Board Responds To Criticisms.
The Citizenship by Investment Board (CIB) has said that Henley and Partners which has raised questions about the transparency aspects of the Saint Lucia programme, had sought to become its sole marketing agents.
A statement in the name of the Board—it was not distributed to THE VOICE– has appeared in other news outlets in response to an article published in THE VOICE last weekend, quoting extensively from an interview which was given by Henley and Partners’ Managing Partner Juerg Steffen about Saint Lucia’s Citizenship by Investment Programme (CIP) and which appeared on the company’s website.
The CIB statement, which responded to the points raised in Steffen’s interview, said: “The Board respects anyone’s right to critique CIP Saint Lucia and in fact welcomes such critiques as they give us a chance to re-examine our programme and continue to improve. However, where necessary the Board will correct misconceptions and inaccuracies about CIP Saint Lucia.

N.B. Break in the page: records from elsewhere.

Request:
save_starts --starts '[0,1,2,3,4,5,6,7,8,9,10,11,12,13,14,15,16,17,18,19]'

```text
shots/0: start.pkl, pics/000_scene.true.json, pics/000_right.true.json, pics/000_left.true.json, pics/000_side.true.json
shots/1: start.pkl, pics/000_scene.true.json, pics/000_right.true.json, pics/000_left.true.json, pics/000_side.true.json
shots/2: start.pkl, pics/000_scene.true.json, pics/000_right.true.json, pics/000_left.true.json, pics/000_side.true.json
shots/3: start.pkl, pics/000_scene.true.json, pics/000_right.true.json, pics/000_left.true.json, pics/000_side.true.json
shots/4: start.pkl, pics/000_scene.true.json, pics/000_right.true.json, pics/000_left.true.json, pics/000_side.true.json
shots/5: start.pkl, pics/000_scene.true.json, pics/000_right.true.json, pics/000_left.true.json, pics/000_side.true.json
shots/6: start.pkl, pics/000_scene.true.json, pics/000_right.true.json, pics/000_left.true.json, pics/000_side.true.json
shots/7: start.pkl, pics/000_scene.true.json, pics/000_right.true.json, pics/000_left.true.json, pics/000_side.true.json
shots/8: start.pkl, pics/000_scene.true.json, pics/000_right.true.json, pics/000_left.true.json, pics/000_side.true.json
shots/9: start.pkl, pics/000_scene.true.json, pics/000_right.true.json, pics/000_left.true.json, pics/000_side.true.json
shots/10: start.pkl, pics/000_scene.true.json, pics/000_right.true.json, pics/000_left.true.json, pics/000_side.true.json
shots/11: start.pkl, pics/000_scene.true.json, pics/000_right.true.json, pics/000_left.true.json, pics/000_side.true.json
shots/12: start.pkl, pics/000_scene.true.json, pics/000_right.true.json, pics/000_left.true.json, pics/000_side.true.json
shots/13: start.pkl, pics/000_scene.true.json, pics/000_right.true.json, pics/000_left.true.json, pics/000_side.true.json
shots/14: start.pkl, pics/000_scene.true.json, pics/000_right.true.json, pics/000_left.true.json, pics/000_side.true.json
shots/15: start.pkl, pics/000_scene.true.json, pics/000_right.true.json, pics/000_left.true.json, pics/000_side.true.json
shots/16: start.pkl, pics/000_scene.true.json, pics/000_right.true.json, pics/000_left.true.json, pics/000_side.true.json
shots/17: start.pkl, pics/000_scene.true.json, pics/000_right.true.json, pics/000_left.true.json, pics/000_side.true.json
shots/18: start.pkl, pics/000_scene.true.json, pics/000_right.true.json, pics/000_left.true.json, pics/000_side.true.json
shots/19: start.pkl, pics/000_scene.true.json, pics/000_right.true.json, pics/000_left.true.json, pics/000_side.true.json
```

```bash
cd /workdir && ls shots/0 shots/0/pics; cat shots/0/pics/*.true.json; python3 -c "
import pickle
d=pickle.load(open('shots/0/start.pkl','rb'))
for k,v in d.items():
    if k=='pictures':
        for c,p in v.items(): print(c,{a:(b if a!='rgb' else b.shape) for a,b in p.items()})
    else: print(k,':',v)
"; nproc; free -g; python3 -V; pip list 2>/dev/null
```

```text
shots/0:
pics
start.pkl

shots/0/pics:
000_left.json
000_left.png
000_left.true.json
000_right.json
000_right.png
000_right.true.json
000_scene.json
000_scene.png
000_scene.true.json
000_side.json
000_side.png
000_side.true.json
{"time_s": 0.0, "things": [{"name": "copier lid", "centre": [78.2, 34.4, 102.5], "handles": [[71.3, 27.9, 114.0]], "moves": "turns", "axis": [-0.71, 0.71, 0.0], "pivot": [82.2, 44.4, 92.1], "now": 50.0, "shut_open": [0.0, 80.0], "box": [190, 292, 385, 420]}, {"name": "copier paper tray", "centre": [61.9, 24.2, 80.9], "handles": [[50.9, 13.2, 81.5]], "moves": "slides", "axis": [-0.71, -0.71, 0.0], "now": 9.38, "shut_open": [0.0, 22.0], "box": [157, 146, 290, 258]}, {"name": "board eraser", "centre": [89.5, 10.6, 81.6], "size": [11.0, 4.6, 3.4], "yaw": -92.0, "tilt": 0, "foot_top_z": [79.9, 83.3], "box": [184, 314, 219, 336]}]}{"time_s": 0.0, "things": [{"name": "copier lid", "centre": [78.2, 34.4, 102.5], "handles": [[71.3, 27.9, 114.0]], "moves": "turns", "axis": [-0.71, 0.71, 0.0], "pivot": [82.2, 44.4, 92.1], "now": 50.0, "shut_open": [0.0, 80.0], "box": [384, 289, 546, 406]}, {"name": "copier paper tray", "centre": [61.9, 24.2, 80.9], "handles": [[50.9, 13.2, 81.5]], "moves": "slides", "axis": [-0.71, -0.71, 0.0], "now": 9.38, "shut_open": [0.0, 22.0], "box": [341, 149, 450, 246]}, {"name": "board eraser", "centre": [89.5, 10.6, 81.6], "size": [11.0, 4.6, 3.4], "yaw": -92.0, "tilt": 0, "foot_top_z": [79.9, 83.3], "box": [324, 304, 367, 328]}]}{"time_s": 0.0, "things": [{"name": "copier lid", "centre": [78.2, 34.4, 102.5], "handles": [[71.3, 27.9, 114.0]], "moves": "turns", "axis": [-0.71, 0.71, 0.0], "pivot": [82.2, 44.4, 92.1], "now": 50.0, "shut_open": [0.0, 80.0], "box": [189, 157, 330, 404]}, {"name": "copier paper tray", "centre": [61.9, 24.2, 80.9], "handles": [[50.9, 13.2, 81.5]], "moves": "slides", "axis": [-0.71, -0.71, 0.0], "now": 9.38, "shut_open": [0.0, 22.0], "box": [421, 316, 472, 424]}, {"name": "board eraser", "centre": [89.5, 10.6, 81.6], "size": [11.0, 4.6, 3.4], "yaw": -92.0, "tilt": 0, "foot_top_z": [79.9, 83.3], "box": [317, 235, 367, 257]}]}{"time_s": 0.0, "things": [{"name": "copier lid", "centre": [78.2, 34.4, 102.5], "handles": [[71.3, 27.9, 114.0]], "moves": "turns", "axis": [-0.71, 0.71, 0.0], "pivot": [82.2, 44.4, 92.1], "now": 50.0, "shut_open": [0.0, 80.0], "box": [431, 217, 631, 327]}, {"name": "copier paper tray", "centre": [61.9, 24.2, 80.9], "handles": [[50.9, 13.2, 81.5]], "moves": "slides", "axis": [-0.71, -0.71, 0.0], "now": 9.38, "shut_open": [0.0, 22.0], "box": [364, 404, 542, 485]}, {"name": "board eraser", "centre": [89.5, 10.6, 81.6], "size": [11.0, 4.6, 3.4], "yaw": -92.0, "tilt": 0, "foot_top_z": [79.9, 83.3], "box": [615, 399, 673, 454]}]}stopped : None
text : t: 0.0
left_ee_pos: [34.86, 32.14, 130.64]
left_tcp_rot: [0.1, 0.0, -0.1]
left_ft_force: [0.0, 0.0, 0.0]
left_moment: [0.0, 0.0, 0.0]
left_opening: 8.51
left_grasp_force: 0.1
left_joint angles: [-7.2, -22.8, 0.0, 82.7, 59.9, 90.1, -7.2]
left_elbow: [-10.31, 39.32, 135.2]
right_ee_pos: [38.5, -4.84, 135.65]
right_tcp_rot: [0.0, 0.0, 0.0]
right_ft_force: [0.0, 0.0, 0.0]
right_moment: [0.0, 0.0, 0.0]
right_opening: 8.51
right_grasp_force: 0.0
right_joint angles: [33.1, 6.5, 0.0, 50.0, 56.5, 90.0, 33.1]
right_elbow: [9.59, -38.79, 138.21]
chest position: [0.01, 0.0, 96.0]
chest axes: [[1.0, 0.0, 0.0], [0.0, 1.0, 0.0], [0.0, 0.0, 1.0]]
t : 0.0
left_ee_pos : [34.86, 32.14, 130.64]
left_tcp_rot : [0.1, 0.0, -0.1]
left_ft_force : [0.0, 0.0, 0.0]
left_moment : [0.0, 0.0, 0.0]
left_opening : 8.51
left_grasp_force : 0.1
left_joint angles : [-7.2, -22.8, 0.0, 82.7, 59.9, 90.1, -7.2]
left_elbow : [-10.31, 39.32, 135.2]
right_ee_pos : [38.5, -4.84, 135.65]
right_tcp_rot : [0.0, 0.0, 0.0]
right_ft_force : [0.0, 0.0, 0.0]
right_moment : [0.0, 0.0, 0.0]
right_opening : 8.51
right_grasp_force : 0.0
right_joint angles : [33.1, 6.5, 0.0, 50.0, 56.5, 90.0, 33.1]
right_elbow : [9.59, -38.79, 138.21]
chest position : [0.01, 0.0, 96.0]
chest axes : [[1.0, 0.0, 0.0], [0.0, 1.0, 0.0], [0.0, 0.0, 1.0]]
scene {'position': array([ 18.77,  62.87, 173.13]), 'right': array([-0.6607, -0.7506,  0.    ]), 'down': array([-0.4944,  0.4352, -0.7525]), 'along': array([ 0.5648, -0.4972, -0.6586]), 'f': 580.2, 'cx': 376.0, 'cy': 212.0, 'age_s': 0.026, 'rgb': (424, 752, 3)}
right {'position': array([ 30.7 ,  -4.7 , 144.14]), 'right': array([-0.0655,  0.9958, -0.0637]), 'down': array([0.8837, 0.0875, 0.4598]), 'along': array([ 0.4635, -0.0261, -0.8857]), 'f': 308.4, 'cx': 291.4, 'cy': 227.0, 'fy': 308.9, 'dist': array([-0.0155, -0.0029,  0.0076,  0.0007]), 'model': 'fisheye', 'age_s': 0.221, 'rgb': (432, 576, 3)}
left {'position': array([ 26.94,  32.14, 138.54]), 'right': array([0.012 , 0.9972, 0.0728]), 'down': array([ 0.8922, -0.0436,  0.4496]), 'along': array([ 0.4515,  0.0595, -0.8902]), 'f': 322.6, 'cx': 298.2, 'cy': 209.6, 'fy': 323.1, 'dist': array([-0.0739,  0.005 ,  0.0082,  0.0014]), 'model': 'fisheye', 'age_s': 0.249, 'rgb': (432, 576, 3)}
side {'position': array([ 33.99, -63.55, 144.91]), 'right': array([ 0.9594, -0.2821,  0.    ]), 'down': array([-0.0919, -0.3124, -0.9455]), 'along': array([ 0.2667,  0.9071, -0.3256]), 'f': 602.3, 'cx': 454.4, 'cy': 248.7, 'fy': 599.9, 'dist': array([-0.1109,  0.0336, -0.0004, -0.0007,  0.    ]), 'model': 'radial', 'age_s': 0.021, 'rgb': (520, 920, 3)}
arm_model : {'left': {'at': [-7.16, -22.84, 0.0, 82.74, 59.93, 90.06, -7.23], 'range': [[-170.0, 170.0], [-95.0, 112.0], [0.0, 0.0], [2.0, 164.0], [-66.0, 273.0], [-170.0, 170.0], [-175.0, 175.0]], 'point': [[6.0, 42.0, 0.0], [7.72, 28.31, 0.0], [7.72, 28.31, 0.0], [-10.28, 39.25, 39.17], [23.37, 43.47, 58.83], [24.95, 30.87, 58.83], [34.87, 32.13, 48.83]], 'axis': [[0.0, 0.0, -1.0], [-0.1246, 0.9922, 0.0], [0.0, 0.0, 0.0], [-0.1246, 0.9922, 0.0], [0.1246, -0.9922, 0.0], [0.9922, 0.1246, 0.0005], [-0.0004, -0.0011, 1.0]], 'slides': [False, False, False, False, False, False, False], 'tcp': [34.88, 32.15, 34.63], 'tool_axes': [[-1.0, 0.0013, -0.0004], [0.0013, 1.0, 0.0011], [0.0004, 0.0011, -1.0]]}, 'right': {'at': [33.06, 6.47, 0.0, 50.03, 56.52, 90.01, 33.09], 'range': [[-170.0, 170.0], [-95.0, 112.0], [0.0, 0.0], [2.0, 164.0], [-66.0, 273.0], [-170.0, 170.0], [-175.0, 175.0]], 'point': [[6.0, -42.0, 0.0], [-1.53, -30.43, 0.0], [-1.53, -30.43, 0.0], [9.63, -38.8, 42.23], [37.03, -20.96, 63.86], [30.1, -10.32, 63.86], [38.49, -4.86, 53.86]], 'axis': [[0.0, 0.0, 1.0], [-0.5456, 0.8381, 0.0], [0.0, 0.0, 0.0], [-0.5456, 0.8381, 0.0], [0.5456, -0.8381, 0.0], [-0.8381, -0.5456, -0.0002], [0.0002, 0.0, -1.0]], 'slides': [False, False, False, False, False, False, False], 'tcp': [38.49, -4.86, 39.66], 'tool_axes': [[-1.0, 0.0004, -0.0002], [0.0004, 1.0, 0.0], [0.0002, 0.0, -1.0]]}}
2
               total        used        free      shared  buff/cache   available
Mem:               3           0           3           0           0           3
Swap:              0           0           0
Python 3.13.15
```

“The issue of requiring a minimum net worth US$3million has been a topic of much debate and we have received both positive and negative feedback to having this requirement. Having a minimum net worth requirement is one of the ways in which CIP Saint Lucia distinguishes itself. Given the programme is limited to 500 approvals annually, it ensures that it is indeed high net worth individuals who apply.
“So far there has been tremendous interest in our real estate projects precisely because our tourism product is up market. The US$300,000 price point is a minimum requirement and does not determine the market price set by the developers. Furthermore, our programme is targeted to the development of our tourism product rather that the sale of residential properties which further accounts for the price differential. We wish to clarify that CIP Saint Lucia does not award citizenship for the purchase of shares in the development company. It is expected that announcements of the CIP Approved Projects will be made shortly.
“Whereas Henley & Partners has expressed the opinion that the Government Bonds option is a bad one, this criticism is based on a misunderstanding of this investment option. Annually, the Government of Saint Lucia raises funds by the issuing of bonds. Often these issues are not fully subscribed and therefore there are shortfalls in the funding estimates. The Government of Saint Lucia has made USD $20,000,000 worth of bonds available for sale through the CIP. These five year bonds are non-interest bearing. Therefore the bonds sold under CIP Saint Lucia will significantly reduce the cost of borrowing while making the bonds more attractive.
“Of particular concern is Steffen’s claim that “there has been no transparency or open tender process” for engaging marketing agencies. A selective tendering process was used where three recognized marketing agents were invited to make presentations to the the Board.